Я вам так скажу: политические шутки ведь — особая статья. Рецепт этого юмора прост — это были переделанные песни. Какие-то странные остроты вроде романа „Приподнятая целина“ и денежной единицы „Тридцать паскудо“.
Репризы, в которых шелестят прошлые имена: Завеюрха… Что за Заверюха? Куда? Сосковец… Зачем Сосковец, чего? Собчак… А уж Собчак стал теперь окончательно женского рода. Стариковский запах этих шуток был как визит к родственнику в Коровино-Фуниково, где жирные кастрюли и загнутый линолеум на кухне. Это были шутки периода Перестройки. Особые словоформы эпохи коллективных просмотров Сессии Верховного Совета.
Когда точка общественного интереса на чем-то сосредоточена, как была когда-то на физиках, а потом на писателях, а теперь на артистах, то и капустники из этой кучи ещё в цене.
Но жизнь прихотлива — и запоздавшие капустники несчастны, как стихи на юбилей завотделом, как кошка под дождём.
Тут вот еще что важно — удивительно, как беззащитна политическая сатира, если к ней относиться серьезно. Если политические шутки недавних времён перебирать как увядшую листву и швырять в камин по тютчевскому завету — куда ни шло.

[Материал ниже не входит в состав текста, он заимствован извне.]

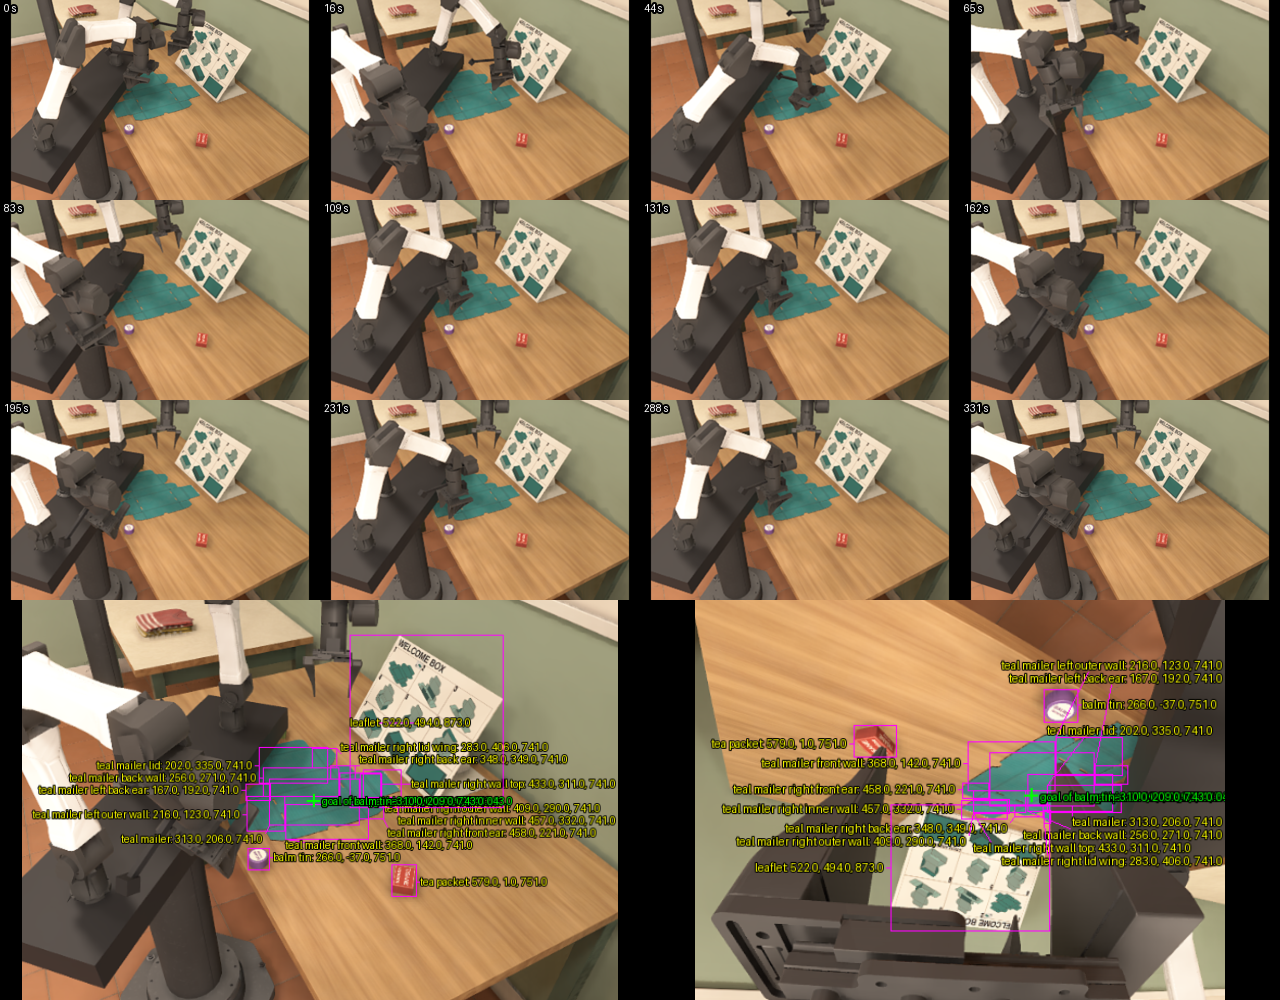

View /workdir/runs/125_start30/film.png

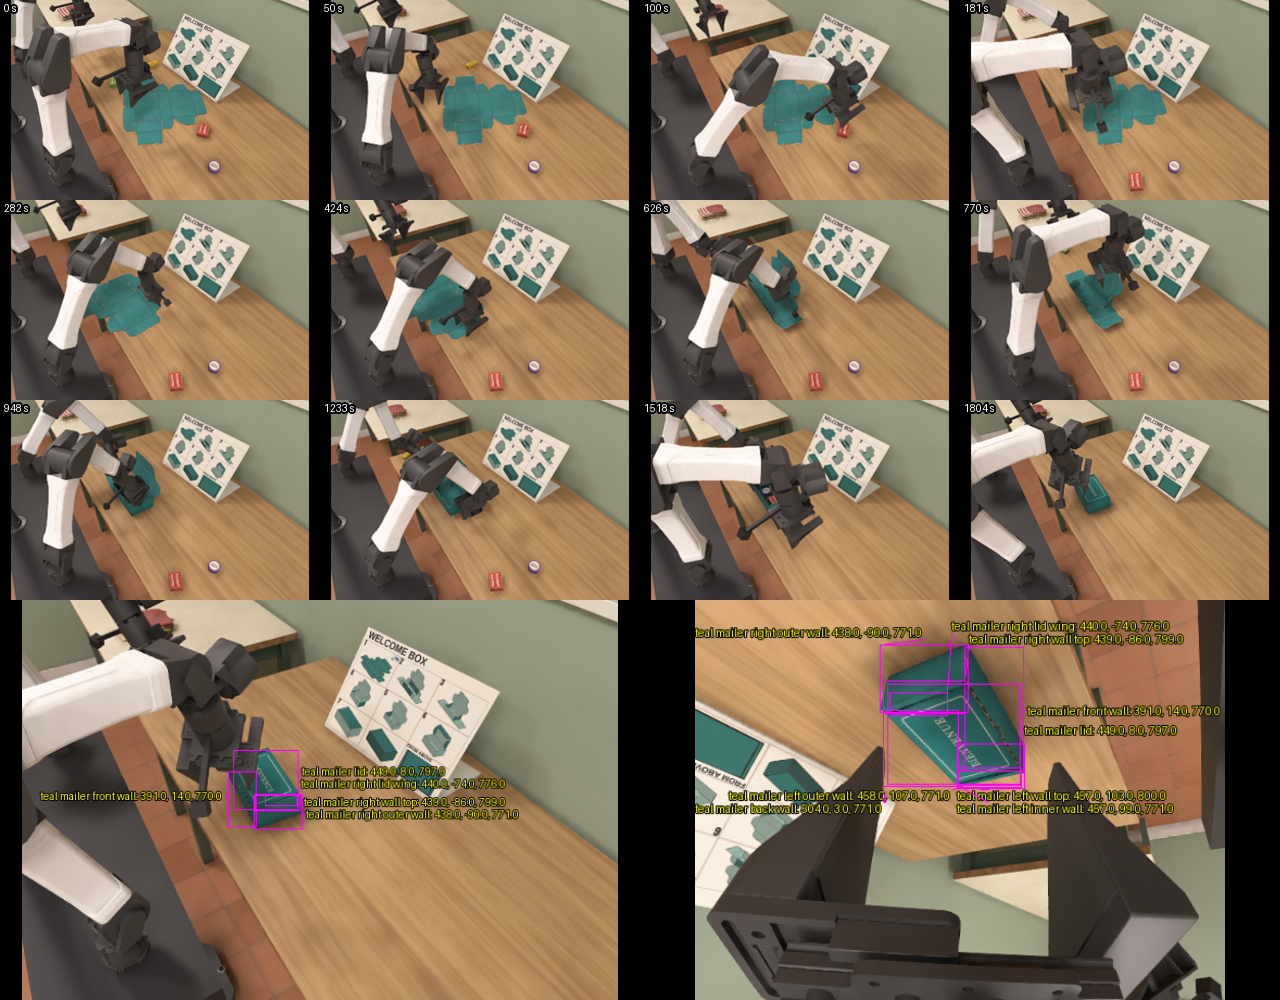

Но вот серьёзность…
Это проблема личного восприятия, впрочем. Но зал был полон, всем билетов не хватило.
— Замечательно! Просто прекрасно, — бормотали старики, ёрзая в креслах.
Но кто бросит камень в этих людей? Уж не я.
А потом у них была дискотека — от тех, кому за шестьдесят, и кому за восемьдесят — и было у меня впечатление, будто я попал на сходку друидов, и подсматриваю их обряды из-за куста.
Старикам было похрен, впрочем, кто на них смотрит.
Одна старушка обмахивалась веером, и было понятно, что её учила работать веером бонна, а не кино из заграничной жизни. И был старик со слуховым аппаратом, что вёл партнёршу в вальсе сквозь угрюмое диско. Нет, у них была своя правда, как ни крути.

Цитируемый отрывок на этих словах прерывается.